The government last week pulled the curtain on one of the most stinging budgets in the country’s history that would come under relentless scrutiny from all quarters to see whether it succeeds in matching the words with the works.
Over the past one year the government has been squarely blaming its predecessors for the economic mess. It would be unfair to single out the couple of previous forerunners for the existing economic woes but there’s no doubt they did contribute to this crisis.
The staggering debt burden of Rs24,000 billion is projected as one of the main reasons of the economic woes of the country as almost Rs3,000 billion are annually paid in interest on these loans.
According to the official documents for the budget 2019-20, Rs2,891 billion are earmarked for debt serving as compared to the revised figures of nearly Rs2,000 billion in the outgoing fiscal year.
Prime Minister Imran Khan in his televised address to the nation hours after the presentation of the budget in the National Assembly announced formation of an inquiry commission, made up of representatives from the intelligence and security agencies as well as from the Federal Board of Revenue and Security and Exchange Commission of Pakistan, to probe where the borrowed money was spent.
If history is any guide than all such attempts in the past turned out to be politically motivated.
Therefore, the government needs to undertake some steps to make it a genuine and credible effort.
Since this commission would probe the matter for the previous two governments led by Khan’s political rivals than obviously the opposition would cry foul on such inquiry.
Former President Asif Ali Zardari, after his arrest told media that the probe should not be confined to 10 years but be extended to 20 years to include the tenure of former dictator Pervez Musharraf.
It is better that the inquiry commission should be led by a neutral, non-political, and credible team to enhance credibility of its findings.
But apart from such investigations, the government has to ensure that it would not repeat the mistakes of its predecessors that would only add to the economic predicament of the country.
As part of its austerity drive, the government has cut down expenditures of all institutions working under it and it is matched by an ambitious revenue target.
The Pakistan Tehreek-e-Insaf (PTI) government, soon after coming into power, raised the slogan of austerity in view of the serious economic situation of the country but its performance of nearly 10 months showed that this slogan was rarely turned into reality.
Even the expenditures of the Prime Minister House reportedly exceeded the revised target in the budget.
The government should have to ensure that expenditures should remain within the limits spelt out in the budget.
And it must be followed by a robust campaign to try to meet the ambitious revenue collection target of Rs5.5 trillion.
Before launching this campaign, the first and the foremost task of the government should be to take concrete measures to reform the FBR whose dismal performance in the outgoing fiscal year showed that a lot needs to be done to improve the working of this vital institution.
The government leaders say the previous government has set unrealistic target for the revenue collection and that was the reason for the huge shortfall.
But how could a much bigger target for the next fiscal could be achieved without addressing the problems that caused the shortfall in the outgoing year.
Advisor to Prime Minister Abdul Hafiz Sheikh has vowed that the government would go after the rich people to meet its revenue target and by expanding the tax net. But the main test for him and his government would be to perform a different way compared to their predecessors.

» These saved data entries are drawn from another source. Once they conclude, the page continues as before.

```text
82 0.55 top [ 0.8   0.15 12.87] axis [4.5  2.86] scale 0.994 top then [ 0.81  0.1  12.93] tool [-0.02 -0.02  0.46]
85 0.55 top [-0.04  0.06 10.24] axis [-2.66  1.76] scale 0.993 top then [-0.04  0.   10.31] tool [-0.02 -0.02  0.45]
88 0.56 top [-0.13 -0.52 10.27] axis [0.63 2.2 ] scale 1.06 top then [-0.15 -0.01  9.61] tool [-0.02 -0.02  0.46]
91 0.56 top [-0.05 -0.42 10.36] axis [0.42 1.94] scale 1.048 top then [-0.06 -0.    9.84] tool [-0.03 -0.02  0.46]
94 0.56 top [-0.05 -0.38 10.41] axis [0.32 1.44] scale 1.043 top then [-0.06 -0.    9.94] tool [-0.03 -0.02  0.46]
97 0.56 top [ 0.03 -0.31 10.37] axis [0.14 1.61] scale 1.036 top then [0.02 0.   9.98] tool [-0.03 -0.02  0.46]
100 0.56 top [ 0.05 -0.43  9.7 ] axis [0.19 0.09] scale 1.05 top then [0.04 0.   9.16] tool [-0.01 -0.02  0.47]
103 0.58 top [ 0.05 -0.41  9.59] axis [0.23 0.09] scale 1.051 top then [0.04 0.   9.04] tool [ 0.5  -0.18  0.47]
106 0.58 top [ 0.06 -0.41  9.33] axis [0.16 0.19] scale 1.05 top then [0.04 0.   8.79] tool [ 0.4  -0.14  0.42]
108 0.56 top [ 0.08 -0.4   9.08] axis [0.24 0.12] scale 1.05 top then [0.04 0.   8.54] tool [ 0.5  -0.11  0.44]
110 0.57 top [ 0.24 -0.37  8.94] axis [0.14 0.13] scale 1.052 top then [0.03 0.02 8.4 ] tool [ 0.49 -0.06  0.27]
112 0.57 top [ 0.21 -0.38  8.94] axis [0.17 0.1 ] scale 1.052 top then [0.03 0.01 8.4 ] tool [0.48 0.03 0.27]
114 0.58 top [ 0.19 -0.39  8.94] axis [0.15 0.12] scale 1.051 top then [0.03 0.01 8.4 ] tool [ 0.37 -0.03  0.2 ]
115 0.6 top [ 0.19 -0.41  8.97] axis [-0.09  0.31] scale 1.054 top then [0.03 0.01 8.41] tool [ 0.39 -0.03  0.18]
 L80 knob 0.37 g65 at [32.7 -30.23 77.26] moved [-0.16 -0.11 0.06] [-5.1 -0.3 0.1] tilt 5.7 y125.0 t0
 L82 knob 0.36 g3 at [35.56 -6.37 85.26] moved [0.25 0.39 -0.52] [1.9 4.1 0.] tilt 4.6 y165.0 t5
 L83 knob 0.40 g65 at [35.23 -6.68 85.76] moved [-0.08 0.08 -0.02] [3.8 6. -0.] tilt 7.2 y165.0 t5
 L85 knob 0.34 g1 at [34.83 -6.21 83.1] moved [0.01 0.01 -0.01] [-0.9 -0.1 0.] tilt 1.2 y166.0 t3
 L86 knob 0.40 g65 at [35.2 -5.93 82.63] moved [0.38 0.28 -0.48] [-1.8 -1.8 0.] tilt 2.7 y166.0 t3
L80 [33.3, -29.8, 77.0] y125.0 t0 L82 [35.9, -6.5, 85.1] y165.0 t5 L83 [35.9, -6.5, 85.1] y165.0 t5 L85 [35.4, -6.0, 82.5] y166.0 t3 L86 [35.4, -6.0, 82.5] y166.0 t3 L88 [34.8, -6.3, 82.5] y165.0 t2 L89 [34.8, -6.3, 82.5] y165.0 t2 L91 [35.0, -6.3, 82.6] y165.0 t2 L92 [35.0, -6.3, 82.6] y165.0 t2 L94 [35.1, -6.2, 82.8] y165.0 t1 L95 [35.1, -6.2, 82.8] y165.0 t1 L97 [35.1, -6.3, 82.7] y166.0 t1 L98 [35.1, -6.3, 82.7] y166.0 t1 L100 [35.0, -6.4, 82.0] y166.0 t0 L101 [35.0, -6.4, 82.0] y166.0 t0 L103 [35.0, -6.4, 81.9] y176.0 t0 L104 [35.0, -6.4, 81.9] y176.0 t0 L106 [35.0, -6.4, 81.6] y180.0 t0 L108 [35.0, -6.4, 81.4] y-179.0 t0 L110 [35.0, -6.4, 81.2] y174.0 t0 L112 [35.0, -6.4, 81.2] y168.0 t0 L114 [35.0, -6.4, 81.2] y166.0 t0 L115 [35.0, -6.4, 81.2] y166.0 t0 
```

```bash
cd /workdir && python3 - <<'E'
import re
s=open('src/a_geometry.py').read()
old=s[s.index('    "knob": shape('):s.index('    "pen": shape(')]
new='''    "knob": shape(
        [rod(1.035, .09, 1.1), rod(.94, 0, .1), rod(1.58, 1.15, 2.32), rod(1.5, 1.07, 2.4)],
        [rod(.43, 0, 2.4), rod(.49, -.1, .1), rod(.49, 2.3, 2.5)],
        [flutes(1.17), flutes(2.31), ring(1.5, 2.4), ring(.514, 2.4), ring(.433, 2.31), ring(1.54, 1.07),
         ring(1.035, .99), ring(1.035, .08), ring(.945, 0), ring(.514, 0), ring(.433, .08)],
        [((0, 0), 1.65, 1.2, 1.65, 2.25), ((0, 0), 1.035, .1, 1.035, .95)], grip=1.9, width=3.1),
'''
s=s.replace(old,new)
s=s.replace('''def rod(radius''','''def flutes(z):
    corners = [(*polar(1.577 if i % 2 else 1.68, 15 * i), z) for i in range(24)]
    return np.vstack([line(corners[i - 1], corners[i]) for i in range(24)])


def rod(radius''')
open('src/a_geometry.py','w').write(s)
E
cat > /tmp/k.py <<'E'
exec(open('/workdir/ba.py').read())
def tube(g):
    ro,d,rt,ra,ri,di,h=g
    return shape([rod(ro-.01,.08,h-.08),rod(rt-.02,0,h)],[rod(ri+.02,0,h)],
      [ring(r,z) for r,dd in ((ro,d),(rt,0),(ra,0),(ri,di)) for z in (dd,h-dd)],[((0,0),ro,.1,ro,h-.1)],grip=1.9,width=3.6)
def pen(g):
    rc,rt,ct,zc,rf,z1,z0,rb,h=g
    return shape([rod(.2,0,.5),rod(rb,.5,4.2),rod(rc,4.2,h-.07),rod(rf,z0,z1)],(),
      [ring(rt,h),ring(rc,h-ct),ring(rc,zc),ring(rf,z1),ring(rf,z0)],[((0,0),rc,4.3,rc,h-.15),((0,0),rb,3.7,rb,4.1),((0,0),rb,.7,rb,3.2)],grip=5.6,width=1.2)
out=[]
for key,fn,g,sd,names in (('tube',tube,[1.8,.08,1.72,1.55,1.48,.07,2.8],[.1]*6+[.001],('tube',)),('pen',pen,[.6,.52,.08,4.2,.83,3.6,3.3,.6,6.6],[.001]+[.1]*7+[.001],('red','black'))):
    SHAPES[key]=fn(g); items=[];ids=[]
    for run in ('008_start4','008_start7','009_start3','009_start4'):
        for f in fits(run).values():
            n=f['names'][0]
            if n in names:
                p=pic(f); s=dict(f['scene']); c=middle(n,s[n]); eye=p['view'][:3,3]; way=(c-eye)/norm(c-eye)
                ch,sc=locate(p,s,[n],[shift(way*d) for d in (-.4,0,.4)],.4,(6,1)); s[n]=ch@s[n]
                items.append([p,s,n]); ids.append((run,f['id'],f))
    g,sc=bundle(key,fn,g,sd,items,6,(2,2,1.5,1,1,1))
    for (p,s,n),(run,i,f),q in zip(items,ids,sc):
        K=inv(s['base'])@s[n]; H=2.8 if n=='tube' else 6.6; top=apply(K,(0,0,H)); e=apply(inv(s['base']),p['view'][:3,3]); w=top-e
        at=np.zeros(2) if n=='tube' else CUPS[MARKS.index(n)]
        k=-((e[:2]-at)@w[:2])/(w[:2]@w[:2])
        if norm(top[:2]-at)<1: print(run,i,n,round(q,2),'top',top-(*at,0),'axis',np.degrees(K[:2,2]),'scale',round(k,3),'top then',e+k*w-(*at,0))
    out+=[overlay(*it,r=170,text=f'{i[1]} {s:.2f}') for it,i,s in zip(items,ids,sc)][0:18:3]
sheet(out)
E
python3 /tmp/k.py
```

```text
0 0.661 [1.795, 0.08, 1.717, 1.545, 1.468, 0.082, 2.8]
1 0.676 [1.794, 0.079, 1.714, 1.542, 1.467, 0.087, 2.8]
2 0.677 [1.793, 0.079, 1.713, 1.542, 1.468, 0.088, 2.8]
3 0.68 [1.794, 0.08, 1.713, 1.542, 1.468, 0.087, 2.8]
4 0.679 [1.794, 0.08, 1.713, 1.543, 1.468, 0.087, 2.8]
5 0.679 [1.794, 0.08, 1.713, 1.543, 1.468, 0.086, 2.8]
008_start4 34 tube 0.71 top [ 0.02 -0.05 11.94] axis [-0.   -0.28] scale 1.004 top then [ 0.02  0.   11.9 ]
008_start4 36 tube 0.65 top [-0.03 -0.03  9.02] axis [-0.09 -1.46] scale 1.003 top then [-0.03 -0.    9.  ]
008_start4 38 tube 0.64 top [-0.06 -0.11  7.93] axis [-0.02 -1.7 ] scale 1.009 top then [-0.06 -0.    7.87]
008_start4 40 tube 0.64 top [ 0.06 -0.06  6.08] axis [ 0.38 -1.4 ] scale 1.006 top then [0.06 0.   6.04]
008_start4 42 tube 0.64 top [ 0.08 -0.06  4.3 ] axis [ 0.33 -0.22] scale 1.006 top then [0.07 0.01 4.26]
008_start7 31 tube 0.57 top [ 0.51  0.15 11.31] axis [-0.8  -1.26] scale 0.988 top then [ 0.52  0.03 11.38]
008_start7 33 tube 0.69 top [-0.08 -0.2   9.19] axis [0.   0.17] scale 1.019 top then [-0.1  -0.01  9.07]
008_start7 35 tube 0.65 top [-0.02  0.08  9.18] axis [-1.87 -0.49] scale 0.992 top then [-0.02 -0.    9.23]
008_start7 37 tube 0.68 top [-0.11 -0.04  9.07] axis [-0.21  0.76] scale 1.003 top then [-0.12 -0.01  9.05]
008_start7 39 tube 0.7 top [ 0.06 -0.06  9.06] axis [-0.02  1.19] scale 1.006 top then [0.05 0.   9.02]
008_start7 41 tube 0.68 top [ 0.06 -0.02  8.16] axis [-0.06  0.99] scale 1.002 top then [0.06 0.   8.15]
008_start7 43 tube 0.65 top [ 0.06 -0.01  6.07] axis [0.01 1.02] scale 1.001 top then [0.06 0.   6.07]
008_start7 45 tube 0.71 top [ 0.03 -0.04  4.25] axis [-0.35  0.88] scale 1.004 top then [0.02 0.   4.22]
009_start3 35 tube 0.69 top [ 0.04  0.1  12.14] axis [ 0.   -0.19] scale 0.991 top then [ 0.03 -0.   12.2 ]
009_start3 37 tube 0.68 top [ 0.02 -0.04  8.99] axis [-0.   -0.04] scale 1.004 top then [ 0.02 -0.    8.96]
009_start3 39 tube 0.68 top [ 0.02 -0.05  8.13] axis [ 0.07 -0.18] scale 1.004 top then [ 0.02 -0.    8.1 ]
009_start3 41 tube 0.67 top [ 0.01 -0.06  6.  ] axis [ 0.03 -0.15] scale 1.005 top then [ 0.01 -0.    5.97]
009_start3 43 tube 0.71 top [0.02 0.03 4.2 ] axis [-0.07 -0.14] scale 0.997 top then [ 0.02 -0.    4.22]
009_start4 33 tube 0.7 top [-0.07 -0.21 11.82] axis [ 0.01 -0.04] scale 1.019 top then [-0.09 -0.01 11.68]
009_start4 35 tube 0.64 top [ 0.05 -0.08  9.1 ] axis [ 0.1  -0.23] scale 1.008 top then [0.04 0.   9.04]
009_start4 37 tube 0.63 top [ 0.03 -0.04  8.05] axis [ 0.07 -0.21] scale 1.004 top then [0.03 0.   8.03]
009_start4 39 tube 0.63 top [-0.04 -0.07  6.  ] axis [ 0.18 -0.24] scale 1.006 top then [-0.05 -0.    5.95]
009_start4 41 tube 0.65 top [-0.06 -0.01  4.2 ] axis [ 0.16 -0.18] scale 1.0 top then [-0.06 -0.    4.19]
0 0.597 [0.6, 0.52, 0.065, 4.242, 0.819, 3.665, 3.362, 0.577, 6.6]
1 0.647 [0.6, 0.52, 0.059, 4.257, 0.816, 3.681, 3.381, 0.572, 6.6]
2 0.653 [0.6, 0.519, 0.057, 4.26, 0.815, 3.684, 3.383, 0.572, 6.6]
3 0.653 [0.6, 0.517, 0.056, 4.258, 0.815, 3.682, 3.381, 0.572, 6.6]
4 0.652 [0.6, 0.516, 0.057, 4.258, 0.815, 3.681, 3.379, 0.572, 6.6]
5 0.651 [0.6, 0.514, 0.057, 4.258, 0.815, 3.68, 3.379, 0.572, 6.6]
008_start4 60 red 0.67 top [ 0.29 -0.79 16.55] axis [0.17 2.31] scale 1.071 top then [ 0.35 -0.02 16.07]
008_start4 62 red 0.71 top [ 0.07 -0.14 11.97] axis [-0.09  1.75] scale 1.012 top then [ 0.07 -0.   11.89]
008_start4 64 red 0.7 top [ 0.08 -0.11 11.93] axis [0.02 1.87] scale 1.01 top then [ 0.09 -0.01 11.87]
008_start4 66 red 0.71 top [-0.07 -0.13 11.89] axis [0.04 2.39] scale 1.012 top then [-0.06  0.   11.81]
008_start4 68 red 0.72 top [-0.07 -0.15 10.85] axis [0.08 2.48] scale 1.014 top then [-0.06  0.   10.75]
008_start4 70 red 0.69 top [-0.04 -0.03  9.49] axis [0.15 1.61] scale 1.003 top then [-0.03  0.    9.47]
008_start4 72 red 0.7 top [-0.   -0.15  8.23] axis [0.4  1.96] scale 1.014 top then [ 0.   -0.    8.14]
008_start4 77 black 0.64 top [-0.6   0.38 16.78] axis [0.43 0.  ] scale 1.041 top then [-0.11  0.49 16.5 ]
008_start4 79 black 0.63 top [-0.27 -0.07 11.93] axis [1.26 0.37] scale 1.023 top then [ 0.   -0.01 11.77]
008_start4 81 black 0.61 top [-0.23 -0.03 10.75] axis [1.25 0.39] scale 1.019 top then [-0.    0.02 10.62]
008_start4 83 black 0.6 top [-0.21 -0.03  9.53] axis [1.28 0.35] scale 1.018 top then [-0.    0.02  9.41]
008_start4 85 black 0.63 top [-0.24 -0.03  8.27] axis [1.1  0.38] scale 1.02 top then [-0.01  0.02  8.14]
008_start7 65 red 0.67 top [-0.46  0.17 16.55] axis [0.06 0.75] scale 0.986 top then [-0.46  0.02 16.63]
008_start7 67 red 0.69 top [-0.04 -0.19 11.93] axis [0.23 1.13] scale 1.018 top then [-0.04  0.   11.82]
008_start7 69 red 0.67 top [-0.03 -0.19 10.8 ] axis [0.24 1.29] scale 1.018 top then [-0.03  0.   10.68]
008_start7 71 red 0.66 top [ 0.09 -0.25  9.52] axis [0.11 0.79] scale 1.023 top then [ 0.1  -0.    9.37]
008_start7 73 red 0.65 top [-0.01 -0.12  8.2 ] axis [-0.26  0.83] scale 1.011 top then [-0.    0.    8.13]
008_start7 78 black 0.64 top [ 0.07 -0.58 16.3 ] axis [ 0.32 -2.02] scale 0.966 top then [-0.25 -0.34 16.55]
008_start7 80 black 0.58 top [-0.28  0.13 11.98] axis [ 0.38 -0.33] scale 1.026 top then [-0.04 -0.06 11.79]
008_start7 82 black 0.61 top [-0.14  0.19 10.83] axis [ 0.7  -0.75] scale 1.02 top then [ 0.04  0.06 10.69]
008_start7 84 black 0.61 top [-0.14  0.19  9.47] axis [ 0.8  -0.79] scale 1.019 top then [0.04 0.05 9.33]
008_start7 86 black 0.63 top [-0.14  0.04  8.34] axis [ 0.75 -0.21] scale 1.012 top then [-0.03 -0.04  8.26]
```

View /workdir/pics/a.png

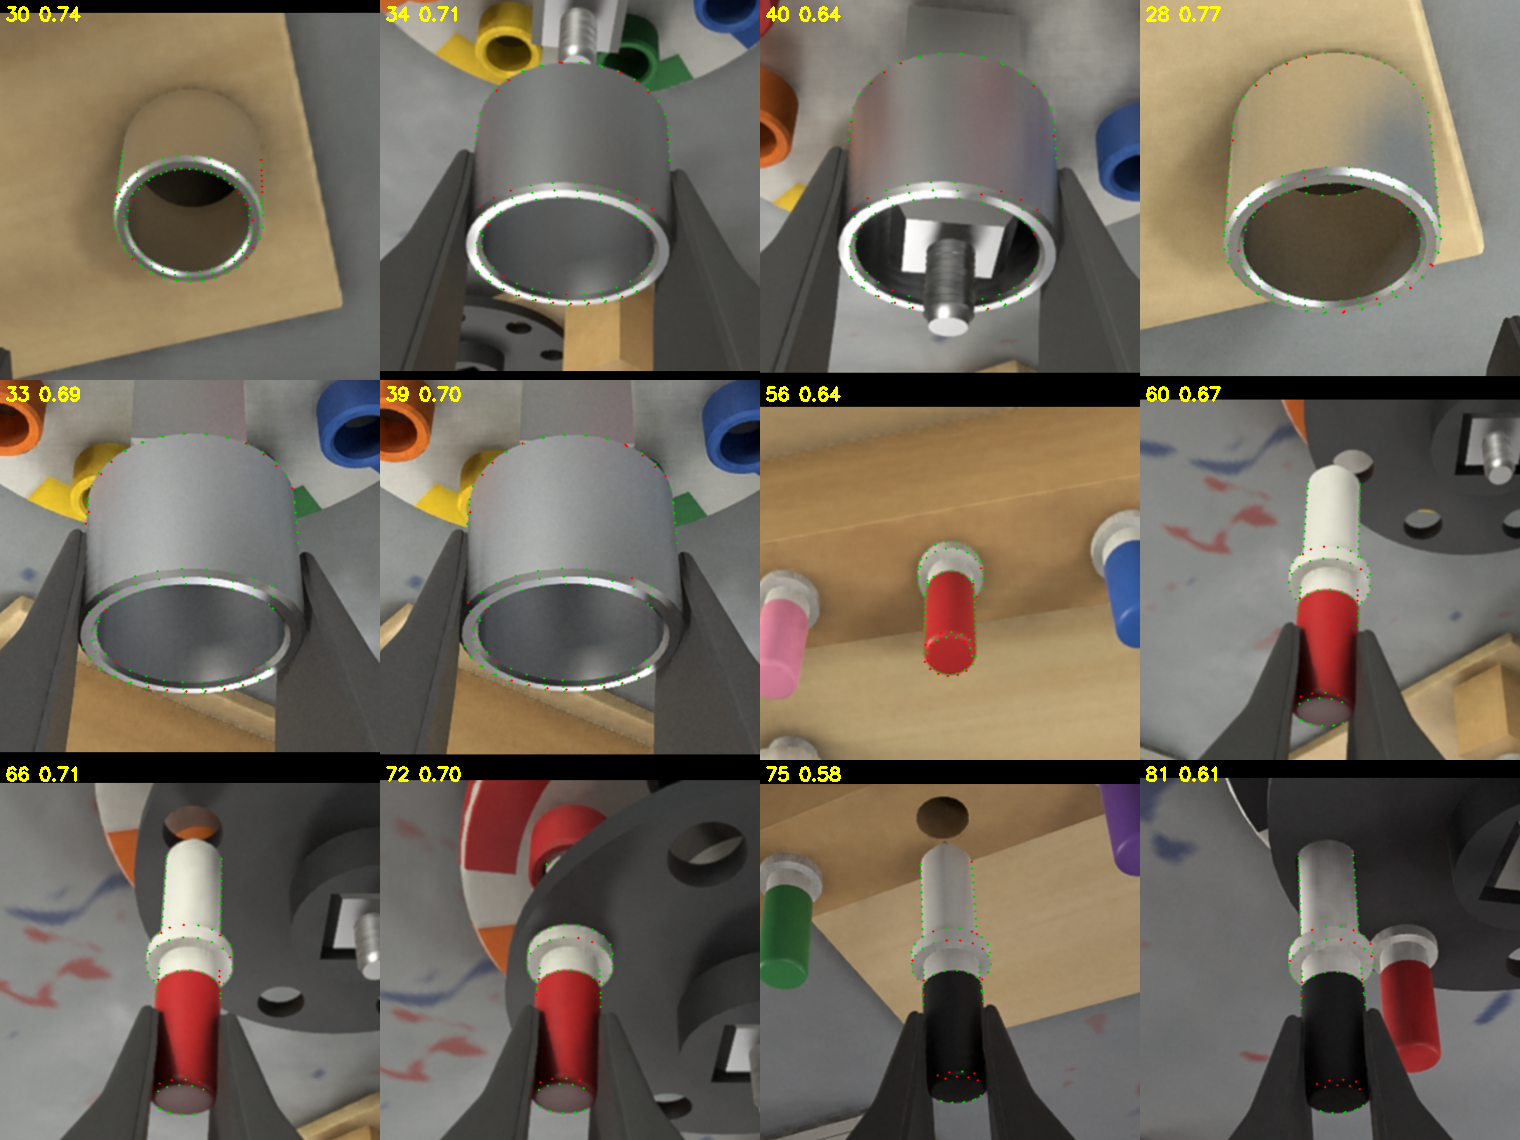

The government has brought down the staggering $19 billion current account deficit it inherited by bringing down imports but the main challenge for the government is to earn more foreign exchange by drastically raising exports.
Over the past two years, the exports of the country have been stagnant. While a slowdown in the world economy is considered one of the main reasons for this stagnancy but the governments’ efforts to spur exports have also failed to produce desired results.
Despite the announcement of a hefty financial packages and drastic devaluation of rupee, the exports have shown no upward trend.
The abolition of zero-rating regime has further dampened hopes of a hike in exports and how the government will address exporters’ concerns in this regard is yet to be seen.
Since it is PTI’s first time in power at the federal level, one could take a lenient view of its performance by saying that they took time in getting the true picture of economy and the hang of dealing with the bureaucracy.
But now that they are close to completing one year in office and they have appointed their trusted men in key positions, such excuses could not be entertained for long.
Now they have to show their performance and have to put in their best efforts to achieve their targets.
But all this could be done if there is less politicking. Unfortunately, in Pakistan all efforts aimed at improving economy are overshadowed by political developments.
And there is now a growing fear that this time around the same may happen.
The presentation of the budget should have been followed by a genuine debate in the parliament over the budget but it has been subdued by the political issues.
Moreover, the opposition is trying to woo a key ally of the ruling coalition in an effort to block the smooth passage of the budget through the National Assembly.
The government is all likely to be ultimately able to put its house in order to pass the money bill through the parliament but the political maneuvering underlines the challenges it may face in future.
It is therefore advisable for the government to bring down political tensions in the country and take political discourse to create an enabling political environment in the country to allow it to effectively handle the challenges faced by the country.